Everyone seems to be talking about these so-called Mommy Wars -- the battle between stay-at-home moms and working moms. Two books have been written on the subject in the last year, "The Truth About the Mommy Wars " by Miriam Peskowitz and the new "Mommy Wars: Stay at Home and Career Moms Face off on their Choices, Their Lives, Their Families ," by Leslie Morgan Steiner. There was even a two-day special on Good Morning America in March 2006 titled “The Mommy Wars: To Work or Stay at Home .” What is the source of this conflict?
We believe the media has tapped into the very human, never-ending quest for greener grass. All moms have a hot button. The stay-at-home moms want the status, the recognition, the stimulation and the money that the workplace can bring. Working moms want to be there for the big development milestones and the details of daily life. And of course they want the luxury of devoting themselves to one fulltime job instead of two.

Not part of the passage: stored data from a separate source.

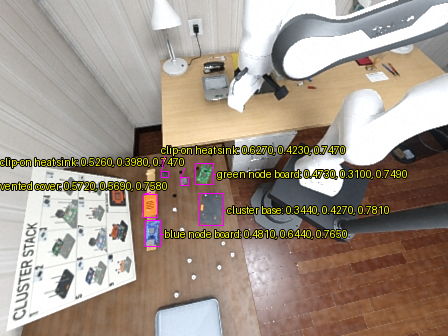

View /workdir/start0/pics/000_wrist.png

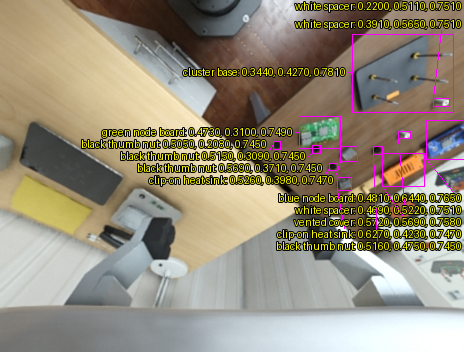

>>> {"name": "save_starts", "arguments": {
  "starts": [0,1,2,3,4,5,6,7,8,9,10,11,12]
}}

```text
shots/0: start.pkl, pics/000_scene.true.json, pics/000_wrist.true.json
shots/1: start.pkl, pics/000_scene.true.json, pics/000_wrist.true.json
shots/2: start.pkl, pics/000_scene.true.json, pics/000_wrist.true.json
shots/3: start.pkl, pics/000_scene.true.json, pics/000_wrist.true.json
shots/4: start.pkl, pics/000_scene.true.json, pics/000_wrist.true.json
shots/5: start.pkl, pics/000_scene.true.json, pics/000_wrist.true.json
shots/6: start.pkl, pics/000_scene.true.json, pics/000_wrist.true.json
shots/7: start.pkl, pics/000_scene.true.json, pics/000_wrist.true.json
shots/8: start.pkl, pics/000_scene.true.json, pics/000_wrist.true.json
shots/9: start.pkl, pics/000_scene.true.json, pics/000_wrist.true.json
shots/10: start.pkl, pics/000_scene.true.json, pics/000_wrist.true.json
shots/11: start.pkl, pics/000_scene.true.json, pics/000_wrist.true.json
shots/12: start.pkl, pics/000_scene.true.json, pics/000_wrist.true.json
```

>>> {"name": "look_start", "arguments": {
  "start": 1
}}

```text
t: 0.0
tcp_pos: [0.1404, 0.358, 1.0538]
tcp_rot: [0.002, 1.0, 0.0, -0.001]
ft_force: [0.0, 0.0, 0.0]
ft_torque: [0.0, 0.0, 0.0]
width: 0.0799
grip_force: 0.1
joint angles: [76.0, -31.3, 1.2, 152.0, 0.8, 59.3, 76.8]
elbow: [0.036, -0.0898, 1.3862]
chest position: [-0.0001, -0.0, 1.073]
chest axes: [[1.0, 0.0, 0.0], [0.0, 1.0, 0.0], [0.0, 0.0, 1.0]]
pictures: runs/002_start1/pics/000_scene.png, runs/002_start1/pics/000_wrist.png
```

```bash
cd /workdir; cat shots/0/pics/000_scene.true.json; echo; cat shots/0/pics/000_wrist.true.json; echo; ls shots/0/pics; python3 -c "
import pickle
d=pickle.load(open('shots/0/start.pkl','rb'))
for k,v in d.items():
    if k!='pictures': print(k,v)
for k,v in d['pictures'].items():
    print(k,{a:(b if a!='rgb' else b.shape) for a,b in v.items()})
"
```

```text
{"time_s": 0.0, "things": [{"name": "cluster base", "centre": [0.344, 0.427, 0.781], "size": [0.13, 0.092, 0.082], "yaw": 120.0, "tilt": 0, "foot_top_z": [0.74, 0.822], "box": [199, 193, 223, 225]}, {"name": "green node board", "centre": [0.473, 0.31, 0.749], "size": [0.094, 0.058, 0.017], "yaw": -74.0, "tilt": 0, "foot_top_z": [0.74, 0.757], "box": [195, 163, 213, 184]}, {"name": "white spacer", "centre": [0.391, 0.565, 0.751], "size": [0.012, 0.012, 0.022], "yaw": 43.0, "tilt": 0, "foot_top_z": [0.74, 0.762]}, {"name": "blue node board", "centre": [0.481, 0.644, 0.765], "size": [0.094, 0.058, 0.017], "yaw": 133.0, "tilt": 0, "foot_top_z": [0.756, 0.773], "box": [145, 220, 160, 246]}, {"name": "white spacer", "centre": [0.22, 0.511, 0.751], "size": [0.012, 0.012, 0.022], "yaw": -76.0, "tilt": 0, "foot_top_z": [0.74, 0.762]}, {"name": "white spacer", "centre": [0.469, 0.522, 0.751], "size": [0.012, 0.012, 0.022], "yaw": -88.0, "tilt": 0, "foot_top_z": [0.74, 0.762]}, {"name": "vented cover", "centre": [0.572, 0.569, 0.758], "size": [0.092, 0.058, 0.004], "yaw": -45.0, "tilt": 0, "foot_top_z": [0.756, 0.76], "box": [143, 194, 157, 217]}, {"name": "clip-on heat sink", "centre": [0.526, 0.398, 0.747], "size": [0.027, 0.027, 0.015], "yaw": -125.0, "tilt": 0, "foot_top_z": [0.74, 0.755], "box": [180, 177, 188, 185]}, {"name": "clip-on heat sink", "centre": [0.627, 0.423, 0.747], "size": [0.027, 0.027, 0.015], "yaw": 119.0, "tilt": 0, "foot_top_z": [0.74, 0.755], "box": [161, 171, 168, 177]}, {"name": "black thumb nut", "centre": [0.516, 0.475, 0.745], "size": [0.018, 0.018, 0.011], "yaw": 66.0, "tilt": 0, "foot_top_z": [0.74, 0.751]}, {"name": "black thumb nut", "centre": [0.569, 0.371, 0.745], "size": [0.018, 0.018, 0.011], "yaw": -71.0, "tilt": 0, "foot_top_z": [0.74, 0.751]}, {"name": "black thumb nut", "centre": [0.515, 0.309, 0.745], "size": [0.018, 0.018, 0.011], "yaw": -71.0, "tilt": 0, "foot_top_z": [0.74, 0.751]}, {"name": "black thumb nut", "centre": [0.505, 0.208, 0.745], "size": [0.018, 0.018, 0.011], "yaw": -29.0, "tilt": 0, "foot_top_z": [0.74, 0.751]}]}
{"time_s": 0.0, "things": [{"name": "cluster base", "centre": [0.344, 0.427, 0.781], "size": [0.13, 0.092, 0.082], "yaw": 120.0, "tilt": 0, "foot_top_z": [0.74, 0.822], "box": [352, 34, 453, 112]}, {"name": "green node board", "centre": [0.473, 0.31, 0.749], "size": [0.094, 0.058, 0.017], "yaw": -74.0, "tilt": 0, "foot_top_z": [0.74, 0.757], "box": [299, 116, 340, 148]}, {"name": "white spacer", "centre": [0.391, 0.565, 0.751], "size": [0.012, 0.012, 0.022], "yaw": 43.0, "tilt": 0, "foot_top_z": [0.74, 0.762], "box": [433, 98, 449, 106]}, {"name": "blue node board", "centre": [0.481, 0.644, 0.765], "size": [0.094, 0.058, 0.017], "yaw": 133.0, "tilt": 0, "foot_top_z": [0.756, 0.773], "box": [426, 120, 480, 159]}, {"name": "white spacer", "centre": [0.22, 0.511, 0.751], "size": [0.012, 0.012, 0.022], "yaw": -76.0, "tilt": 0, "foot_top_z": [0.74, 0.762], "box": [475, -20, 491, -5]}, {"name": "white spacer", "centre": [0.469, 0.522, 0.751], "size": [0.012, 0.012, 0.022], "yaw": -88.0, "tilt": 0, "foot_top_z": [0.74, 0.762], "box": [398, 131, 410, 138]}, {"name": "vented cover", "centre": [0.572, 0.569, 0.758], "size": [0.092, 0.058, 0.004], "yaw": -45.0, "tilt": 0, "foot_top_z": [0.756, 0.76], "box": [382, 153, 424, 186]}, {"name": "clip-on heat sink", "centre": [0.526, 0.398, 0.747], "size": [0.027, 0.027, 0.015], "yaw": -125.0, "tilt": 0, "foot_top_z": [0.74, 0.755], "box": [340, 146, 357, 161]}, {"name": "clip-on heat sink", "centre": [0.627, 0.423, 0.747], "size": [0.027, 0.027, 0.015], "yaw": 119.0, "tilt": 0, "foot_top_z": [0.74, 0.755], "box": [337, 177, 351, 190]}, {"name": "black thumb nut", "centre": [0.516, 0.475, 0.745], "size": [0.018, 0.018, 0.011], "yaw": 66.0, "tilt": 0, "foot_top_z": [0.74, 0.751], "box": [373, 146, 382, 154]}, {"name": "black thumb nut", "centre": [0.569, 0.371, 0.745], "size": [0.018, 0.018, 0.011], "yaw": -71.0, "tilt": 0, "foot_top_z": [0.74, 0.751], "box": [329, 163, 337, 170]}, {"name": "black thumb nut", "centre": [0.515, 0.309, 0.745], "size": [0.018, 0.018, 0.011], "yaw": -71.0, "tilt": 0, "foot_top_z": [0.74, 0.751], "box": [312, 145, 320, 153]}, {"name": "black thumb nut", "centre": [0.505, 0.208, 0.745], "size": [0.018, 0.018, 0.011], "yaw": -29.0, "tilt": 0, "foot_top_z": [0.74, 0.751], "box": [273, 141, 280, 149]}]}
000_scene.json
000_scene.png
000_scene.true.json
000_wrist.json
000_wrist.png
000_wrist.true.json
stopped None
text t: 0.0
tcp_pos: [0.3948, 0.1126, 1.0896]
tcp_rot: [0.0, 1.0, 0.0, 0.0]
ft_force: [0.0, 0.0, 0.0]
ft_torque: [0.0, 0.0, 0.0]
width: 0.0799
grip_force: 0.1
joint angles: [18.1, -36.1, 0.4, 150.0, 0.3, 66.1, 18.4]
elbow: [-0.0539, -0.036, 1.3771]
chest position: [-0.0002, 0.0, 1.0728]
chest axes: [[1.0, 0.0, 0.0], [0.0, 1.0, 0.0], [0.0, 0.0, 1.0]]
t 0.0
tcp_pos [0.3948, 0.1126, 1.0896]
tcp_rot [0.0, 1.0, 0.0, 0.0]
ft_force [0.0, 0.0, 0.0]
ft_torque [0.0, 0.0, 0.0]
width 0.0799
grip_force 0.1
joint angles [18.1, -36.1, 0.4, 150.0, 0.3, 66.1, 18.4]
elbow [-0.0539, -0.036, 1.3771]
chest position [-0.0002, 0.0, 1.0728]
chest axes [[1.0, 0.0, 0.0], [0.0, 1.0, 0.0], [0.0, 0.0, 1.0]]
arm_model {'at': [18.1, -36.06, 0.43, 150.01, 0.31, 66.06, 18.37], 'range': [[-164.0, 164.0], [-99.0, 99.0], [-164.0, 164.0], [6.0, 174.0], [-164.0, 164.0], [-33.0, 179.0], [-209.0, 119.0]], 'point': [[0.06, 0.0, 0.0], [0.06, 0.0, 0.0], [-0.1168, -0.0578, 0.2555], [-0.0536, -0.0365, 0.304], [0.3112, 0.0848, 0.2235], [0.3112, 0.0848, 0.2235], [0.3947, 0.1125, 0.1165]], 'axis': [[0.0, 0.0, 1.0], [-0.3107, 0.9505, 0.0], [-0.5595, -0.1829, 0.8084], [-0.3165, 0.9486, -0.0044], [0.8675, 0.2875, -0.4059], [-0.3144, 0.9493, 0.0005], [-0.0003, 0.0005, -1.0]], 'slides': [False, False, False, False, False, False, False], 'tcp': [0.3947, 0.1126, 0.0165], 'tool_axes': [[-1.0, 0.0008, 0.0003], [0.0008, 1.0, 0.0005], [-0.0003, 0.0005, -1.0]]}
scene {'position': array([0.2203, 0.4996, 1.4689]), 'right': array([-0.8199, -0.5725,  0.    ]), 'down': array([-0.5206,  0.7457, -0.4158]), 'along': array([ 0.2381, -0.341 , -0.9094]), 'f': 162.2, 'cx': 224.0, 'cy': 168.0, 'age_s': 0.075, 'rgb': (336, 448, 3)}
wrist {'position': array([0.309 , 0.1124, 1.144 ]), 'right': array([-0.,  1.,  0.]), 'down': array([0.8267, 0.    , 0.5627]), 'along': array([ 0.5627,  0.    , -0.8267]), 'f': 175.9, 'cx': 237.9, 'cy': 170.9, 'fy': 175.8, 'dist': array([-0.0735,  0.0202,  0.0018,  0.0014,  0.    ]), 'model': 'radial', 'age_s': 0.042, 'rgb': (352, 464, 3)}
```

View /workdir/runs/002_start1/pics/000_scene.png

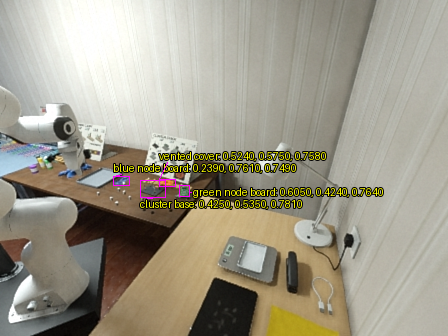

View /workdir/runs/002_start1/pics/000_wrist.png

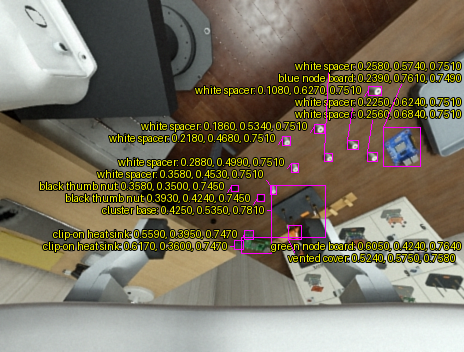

Any resentment these two groups may feel for one another is simply an outward display of the internal conflict every mother feels about her own choices and/or circumstances. As Leslie Morgan Steiner points out in her new book, "the mommy wars are not really between different cliques of women over what kind of motherhood is superior. The real battles rage inside each mother's head as she struggles to make peace with her choices."
Moms that do not work outside the home are told by people like law professor Linda Hirshman that “an educated, competent adult’s place is in the office.” She reminds women that the divorce rate is 41%, that it’s difficult to re-enter the workplace after staying home, and that full time mothering is not “particularly interesting or fulfilling for a complicated, educated person.” She also believes that stay at home moms are letting down all women because hard won gains in the workplace will be eroded by women who earn advanced degrees and then fail to use them. She concludes that women should have only one child in order to keep up in their chosen careers, advice she herself has followed.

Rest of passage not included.